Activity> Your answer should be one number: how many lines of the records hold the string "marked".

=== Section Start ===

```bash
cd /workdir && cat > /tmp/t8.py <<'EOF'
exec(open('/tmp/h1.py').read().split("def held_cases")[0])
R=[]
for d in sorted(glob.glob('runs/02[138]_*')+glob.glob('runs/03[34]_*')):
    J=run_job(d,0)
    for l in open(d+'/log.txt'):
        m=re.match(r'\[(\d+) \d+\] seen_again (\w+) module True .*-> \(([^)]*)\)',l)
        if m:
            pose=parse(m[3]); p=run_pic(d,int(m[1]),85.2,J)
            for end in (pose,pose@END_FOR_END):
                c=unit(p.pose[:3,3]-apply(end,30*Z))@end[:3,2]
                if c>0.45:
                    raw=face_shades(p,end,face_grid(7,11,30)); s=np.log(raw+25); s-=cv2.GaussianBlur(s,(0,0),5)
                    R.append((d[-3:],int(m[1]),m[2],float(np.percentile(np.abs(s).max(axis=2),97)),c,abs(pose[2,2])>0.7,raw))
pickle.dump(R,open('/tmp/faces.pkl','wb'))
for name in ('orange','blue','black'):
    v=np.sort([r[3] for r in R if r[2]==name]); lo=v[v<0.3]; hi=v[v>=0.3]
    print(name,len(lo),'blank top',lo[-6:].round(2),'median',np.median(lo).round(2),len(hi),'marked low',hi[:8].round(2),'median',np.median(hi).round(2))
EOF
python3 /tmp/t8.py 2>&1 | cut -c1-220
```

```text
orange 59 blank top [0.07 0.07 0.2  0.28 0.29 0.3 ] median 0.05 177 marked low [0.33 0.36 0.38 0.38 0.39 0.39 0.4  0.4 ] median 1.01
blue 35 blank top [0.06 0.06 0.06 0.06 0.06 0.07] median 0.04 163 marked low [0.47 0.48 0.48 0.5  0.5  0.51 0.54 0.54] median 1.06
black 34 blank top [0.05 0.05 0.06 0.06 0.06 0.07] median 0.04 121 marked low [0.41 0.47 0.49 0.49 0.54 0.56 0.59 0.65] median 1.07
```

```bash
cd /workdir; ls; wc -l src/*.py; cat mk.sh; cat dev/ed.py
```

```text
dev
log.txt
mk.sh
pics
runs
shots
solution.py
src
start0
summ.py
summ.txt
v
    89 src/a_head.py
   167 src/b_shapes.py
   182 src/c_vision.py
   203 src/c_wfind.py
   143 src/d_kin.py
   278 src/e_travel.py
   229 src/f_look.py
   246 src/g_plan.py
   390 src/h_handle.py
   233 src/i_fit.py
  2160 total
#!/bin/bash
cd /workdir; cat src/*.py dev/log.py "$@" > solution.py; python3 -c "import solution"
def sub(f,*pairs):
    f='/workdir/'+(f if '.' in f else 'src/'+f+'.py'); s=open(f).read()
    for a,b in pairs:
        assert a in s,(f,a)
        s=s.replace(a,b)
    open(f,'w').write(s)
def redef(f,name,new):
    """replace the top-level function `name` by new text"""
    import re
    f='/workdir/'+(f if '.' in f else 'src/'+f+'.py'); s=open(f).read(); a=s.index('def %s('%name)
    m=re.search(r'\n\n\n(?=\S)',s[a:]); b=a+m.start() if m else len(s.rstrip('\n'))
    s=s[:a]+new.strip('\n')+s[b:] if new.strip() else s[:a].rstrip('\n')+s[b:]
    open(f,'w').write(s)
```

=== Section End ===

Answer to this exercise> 4